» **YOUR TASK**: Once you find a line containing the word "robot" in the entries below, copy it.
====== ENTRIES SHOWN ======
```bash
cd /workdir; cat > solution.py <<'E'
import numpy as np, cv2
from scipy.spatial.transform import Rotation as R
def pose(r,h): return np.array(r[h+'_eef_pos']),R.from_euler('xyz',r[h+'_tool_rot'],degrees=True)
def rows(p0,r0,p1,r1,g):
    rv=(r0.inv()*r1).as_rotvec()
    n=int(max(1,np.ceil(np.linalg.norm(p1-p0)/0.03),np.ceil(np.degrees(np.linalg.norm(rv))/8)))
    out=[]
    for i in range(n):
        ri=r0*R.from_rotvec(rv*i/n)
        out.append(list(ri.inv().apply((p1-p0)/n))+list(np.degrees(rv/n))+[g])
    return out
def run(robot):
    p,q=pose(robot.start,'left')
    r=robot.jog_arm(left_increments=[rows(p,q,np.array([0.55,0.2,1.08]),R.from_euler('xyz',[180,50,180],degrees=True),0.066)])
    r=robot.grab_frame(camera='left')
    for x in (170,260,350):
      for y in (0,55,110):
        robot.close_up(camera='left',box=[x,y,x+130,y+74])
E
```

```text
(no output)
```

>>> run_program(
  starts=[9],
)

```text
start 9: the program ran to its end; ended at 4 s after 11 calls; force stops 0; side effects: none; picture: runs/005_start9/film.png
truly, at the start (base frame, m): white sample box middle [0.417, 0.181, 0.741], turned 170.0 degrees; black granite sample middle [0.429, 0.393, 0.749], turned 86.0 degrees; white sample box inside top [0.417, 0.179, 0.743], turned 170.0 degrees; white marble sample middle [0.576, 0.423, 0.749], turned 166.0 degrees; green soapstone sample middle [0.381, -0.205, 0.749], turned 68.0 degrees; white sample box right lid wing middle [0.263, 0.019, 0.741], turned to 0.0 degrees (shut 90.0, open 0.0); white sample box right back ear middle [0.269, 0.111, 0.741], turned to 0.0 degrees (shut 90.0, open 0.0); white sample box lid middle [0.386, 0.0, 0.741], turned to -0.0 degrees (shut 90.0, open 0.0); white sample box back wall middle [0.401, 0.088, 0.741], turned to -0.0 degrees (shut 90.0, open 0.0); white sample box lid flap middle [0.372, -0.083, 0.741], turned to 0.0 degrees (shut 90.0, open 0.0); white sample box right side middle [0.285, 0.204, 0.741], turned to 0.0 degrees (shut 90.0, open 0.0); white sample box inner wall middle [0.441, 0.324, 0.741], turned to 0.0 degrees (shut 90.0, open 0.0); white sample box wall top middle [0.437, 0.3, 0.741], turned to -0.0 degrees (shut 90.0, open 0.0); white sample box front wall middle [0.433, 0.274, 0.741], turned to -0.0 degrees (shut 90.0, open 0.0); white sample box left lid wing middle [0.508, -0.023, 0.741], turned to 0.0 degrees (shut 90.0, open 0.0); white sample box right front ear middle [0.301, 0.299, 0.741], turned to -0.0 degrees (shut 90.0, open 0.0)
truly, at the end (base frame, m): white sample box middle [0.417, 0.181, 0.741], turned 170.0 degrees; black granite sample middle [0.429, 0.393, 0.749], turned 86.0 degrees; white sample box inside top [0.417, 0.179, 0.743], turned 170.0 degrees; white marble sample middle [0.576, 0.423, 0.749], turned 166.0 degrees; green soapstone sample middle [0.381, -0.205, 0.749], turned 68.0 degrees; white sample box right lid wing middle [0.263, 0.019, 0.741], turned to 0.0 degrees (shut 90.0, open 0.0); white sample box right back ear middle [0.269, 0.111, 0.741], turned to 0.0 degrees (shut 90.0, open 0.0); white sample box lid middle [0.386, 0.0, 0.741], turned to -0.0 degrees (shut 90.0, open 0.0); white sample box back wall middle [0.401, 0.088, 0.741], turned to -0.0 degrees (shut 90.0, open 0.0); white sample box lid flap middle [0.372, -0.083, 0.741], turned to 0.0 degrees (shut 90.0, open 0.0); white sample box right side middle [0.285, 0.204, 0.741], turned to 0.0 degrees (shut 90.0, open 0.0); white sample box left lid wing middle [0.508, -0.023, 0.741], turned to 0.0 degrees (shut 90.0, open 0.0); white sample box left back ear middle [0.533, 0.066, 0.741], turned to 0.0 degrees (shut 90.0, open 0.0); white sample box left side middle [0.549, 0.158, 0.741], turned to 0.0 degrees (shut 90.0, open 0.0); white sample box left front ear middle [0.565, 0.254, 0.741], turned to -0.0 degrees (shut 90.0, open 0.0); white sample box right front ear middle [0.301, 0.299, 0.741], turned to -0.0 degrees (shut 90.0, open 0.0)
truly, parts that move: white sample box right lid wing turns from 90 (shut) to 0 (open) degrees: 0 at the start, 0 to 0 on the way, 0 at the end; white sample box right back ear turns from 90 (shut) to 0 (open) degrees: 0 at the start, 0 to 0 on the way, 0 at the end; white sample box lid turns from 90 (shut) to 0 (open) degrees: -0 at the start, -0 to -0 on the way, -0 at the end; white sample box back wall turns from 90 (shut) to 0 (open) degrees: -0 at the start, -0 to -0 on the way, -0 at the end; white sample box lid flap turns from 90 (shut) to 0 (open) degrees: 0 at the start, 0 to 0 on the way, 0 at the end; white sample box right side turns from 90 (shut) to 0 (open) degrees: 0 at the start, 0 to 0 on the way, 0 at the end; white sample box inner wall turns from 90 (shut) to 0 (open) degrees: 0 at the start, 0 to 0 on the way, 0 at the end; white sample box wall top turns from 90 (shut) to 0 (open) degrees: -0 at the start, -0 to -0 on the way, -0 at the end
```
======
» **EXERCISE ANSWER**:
def run(robot):
    p,q=pose(robot.start,'left')
    r=robot.jog_arm(left_increments=[rows(p,q,np.array([0.55,0.2,1.08]),R.from_euler('xyz',[180,50,180],degrees=True),0.066)])
    r=robot.grab_frame(camera='left')
        robot.close_up(camera='left',box=[x,y,x+130,y+74])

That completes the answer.